Rosove entry for A LETTER FROM THE ANTARCTIC


85. DAVIS, J. E. [JOHN EDWARD DAVIS] (1815-77) A Letter from the Antarctic.

1st edition. 85.A1. London: William Clowes & Sons, 1901. Printed for Private Circulation. 21.4 cm. A2 on p. 3, A3 on p. 9, A4 on p. II, A5 on p. 17. pp. 38, I, (I); frontispiece ["Captain John Edward Davis, R.N."]. 4 sketches in text. Denucé 2549 (erroneous attribution to Scott's 1901-4 expedition), AB-USN 23-53.12 (with the Denucé error), Spence 352, Conrad p. 59. Very rare.
a. Dark blue cloth, spine plain, front cover lettered in gilt with blind outer double rectangular border, rear board similarly blind stamped, all edges gilt, yellow endpapers. — Copies: BL (inscribed "Master Cox with compliments from the author's son Percy L H Davis 1902"), SPRI (inscribed "Hugh R. Mill Esq with compliments from the writer's son. Percy L. H. Davis. London 1902."), 7 (inscribed "To May Davis from her brother PLHD").
b. Blue paper wrappers, printed with title on front cover. — Copies: 50.
Davis was second master of the Terror during Ross's expedition of 1839-43 and prepared survey charts and fine artistic images of the voyage. He was cocky and popular among the junior officers. Davis did not care for Ross, criticized his treatment of Joseph Hooker and the botany of the voyage, and, upon Ross's marriage to Anne Coulman a month after the expedition's return, wrote to Hooker stating, "I do not wish him any harm but I hope the future Lady R may prove a Dragon."1 (She was not.)

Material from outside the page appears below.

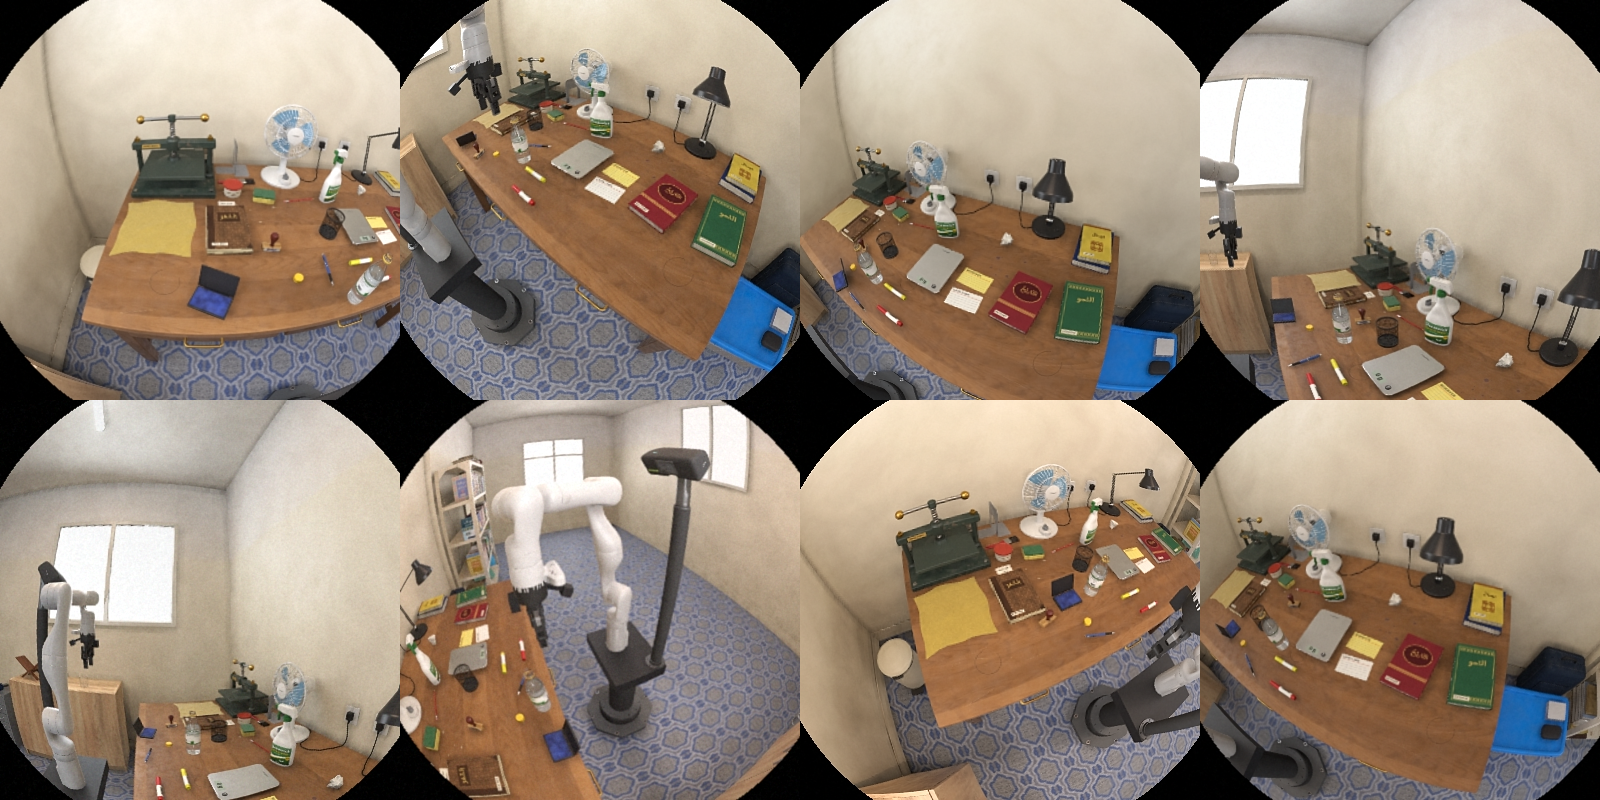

Many years after the expedition, Sir Clements Markham, who had known Davis for twenty years, said of him, "Old Davis, if not above 'the ordinary run' was a good artist, a good writer, a good surveyor and a right good fellow."2 After the Ross expedition, Davis served on the voyage of the Fox to Iceland and Greenland. Late in life, he lectured often on polar exploration. In 1869, he addressed the Melbourne Geographical Society, attempting unsuccessfully to rekindle interest in further scientific exploration of Antarctica.3

Davis's recollections of the collision of the ships and other events of the Ross expedition are dramatically profound among the few published. This account, in the form of a letter from Davis to his sister Emily (dated 11 April 1842, H.M.S. Terror, off Cape Horn), was published by Davis's family privately, twenty-four years posthumously.

1M. J. Ross, Ross in the Antarctic (Whitby, 1982), p. 212.
2Ibid., p. 34.
3Baughman, Before the Heroes Came (Lincoln and London, 1994), p. 13.


From Rosove, Michael H. Antarctica, 1772-1922; Freestanding Publicatons through 1999 (Santa Monica: Adélie Books, 2001).